Densho Digital Archive
Bainbridge Island Japanese American Community Collection
Title: Gerald Nakata Interview
Narrator: Gerald Nakata
Interviewer: Frank Kitamoto
Location: Bainbridge Island, Washington
Date: February 26, 2006
Densho ID: denshovh-ngerald-01-0014

<Begin Segment 14>

FK: Now, do you think... have you ever talked to your kids about that period of time?

GN: Not until they saw the video... what was that video in 1990?

FK: Snow Falling on Cedars? Snow Falling on Cedars, that one?

GN: No.

FK: After... Visible Target?

GN: Visible Target. And of course, my daughter saw it, it was... I think she was, she was through school, or when she graduated from Bainbridge. She saw that and my wife told her that we were, we were in that group that left Bainbridge. She says, she says, "You guys went? You guys were born and raised on Bainbridge, weren't you?" That's what she said.
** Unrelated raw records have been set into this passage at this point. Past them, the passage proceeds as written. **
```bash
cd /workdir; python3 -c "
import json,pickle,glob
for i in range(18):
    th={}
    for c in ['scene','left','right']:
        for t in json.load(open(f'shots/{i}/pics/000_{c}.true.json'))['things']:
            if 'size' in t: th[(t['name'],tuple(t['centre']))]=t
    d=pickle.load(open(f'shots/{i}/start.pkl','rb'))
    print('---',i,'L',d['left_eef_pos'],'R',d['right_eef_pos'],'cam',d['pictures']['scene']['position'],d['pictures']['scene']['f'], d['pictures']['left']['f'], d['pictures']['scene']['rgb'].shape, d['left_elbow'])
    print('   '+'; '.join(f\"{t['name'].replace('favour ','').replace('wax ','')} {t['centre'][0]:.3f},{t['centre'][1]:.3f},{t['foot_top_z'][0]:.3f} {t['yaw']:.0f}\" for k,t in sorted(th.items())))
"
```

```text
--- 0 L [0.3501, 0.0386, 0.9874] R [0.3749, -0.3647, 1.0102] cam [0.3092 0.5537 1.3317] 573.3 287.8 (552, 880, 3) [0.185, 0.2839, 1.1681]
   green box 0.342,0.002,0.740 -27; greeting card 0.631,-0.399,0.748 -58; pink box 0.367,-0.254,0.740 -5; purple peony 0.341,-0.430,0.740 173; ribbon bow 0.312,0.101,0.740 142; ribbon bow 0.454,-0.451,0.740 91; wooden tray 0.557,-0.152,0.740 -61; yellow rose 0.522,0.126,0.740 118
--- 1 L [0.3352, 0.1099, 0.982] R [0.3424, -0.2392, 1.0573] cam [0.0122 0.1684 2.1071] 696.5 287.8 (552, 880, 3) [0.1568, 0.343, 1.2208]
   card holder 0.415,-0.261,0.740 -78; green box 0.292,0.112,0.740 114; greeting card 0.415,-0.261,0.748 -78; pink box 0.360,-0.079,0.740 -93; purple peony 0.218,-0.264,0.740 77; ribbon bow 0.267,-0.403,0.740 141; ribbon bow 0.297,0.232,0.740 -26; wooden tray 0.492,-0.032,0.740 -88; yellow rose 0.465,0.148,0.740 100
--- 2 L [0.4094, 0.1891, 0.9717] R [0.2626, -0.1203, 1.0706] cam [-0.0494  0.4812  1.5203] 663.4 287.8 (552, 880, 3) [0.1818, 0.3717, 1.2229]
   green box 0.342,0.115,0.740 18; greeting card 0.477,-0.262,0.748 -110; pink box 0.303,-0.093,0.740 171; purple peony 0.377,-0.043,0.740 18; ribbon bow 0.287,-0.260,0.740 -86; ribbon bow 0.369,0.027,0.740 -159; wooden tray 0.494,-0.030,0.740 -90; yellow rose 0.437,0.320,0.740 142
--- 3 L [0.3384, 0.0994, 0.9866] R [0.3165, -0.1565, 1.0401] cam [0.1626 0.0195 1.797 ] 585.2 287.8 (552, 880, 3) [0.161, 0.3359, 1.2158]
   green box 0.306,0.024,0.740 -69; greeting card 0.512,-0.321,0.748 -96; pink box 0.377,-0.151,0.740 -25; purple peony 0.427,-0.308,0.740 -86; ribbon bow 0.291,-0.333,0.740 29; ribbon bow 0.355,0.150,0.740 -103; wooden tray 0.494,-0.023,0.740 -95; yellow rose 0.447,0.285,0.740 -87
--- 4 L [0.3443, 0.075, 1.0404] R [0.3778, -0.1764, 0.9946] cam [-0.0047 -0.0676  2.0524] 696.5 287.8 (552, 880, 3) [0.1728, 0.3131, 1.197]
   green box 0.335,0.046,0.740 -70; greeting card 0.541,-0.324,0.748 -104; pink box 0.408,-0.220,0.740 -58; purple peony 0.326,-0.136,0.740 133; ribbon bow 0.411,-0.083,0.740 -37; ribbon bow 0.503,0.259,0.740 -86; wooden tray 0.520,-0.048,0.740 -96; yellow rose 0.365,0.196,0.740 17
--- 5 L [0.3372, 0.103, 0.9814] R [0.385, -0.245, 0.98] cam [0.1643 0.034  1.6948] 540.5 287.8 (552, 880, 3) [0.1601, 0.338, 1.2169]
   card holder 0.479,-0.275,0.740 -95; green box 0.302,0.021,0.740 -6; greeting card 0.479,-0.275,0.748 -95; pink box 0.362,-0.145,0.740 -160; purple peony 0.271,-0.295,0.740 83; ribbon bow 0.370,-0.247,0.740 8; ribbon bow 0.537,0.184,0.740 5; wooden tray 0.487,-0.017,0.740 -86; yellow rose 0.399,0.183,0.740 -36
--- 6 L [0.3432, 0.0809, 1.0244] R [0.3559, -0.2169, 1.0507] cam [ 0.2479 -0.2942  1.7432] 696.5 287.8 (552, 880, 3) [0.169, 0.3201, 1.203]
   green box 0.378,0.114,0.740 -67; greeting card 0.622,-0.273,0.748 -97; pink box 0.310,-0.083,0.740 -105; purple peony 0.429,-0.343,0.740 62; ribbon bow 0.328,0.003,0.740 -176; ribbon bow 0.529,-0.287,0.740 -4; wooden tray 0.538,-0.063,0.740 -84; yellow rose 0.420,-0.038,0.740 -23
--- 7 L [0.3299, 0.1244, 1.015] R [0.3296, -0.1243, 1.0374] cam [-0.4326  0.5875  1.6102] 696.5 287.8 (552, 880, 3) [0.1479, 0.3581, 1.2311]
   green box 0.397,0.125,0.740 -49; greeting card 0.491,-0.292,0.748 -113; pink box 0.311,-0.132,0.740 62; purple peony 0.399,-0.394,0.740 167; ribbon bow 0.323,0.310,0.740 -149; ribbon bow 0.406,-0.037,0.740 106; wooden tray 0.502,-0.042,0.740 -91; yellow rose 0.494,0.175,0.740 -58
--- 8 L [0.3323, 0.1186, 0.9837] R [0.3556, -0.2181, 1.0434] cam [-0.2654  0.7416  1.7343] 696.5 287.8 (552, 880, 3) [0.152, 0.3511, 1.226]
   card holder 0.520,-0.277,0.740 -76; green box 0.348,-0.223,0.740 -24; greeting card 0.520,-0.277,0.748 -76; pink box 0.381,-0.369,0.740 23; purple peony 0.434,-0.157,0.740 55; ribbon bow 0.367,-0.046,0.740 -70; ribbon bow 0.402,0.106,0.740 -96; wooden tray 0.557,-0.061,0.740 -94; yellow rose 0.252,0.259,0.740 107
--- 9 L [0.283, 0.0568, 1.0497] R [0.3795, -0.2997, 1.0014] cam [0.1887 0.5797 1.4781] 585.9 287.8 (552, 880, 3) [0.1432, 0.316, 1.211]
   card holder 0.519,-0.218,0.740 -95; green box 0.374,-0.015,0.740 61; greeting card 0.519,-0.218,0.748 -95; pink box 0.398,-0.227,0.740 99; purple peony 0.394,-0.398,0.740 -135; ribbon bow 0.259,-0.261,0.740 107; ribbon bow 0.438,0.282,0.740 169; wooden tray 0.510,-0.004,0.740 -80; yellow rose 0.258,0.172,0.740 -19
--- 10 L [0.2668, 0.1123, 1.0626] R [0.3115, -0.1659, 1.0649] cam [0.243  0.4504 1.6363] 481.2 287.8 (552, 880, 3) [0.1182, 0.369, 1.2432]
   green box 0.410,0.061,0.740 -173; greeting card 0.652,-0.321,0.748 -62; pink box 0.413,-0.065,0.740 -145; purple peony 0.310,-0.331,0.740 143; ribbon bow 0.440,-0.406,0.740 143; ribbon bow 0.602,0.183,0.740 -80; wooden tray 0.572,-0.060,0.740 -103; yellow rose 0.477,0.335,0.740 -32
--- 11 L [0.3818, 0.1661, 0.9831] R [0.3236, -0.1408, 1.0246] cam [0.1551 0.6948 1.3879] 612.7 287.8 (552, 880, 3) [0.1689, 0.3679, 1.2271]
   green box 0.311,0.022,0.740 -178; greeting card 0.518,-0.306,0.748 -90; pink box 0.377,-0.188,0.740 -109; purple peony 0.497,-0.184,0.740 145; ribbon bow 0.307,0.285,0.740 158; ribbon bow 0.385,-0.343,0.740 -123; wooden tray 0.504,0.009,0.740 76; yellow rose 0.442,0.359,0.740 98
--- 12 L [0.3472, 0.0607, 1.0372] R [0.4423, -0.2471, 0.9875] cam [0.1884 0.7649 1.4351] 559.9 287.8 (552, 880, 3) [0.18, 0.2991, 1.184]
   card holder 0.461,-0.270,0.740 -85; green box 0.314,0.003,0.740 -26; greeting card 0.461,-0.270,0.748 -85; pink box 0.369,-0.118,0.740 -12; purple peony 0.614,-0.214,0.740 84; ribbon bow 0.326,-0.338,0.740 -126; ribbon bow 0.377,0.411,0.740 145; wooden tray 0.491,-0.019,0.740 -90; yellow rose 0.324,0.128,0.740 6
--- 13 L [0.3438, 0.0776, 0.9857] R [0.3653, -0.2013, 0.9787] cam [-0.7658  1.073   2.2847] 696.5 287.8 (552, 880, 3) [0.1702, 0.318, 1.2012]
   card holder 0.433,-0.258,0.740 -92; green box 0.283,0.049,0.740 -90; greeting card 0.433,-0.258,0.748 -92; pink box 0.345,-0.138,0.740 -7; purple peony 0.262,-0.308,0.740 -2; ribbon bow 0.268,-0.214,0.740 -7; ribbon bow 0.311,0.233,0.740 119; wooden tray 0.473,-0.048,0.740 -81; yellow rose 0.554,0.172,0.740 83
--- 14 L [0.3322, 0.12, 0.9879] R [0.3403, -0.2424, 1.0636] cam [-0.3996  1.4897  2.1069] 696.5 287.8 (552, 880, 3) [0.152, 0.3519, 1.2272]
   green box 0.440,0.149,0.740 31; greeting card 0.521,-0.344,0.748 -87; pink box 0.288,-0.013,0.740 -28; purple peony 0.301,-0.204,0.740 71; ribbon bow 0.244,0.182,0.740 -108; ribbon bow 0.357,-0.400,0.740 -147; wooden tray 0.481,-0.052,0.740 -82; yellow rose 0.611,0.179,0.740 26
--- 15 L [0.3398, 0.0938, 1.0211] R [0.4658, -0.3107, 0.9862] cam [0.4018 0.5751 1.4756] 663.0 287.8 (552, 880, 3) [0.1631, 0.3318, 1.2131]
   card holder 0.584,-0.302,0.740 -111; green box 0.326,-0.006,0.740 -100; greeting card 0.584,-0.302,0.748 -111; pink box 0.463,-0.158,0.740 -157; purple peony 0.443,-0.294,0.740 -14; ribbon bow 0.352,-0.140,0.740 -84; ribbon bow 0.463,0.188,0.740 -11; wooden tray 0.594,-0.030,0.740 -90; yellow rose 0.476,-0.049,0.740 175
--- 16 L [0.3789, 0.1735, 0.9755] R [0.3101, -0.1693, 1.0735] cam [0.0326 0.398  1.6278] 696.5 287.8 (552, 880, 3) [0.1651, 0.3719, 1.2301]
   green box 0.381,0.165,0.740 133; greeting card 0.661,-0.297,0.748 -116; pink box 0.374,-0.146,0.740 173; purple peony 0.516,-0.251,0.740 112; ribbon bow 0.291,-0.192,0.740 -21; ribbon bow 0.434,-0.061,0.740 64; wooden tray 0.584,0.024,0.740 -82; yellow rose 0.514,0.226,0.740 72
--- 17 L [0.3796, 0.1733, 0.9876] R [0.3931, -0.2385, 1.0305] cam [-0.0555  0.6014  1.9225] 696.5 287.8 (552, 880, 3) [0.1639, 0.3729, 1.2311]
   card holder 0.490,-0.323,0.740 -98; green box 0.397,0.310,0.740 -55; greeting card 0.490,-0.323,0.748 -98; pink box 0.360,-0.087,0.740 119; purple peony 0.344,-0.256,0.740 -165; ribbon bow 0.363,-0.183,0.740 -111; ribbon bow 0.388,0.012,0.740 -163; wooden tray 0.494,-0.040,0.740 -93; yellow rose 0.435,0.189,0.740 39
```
And my two boys, they didn't say much, until, until you got involved, heavily involved with this reparation bit, I mean, the evacuation, within the last, what, fifteen years? And like I always said, you did a lot, the community was happy then and up 'til today. My daughter was twelve years old, well, she's thirteen just the other day, and she wrote an essay.

FK: Your granddaughter?

GN: Yeah.

FK: Yeah.

GN: About "Unsung Hero," talking about me. I gotta show it to you.

FK: What did she say?

GN: She says that it shouldn't happen again. What happened was because of what we look like. In other words, the Japanese phrase, Japanese, "never let it happen again."

FK: Nidoto nai.

GN: Yeah, she wrote that. I have it in my car, I'll show it to you.

FK: Okay, good.

GN: And that special letter Earl Hanson's boy, grandson, he's fourteen years old. And I don't know if I showed you that or not, but he wrote a beautiful essay about what, what happened to me and how close his grandpa was with us. And that was, that was, come from a fourteen-year-old, that was special.

FK: Why do you think it was so hard for us to talk about it to our children?

GN: That's the Japanese way; we never talked about it. I guess, I guess we were, I guess we were ashamed. What's the other word... it's a stigma, to this day, what happened to me, 'cause I never dreamed of going to war with Japan. Growing up on Bainbridge, fooling around with more white kids than I did... you know, I probably thought I was white. One Japanese gal, Japanese gal says, "You're a banana." White inside, yellow outside, but you're white inside.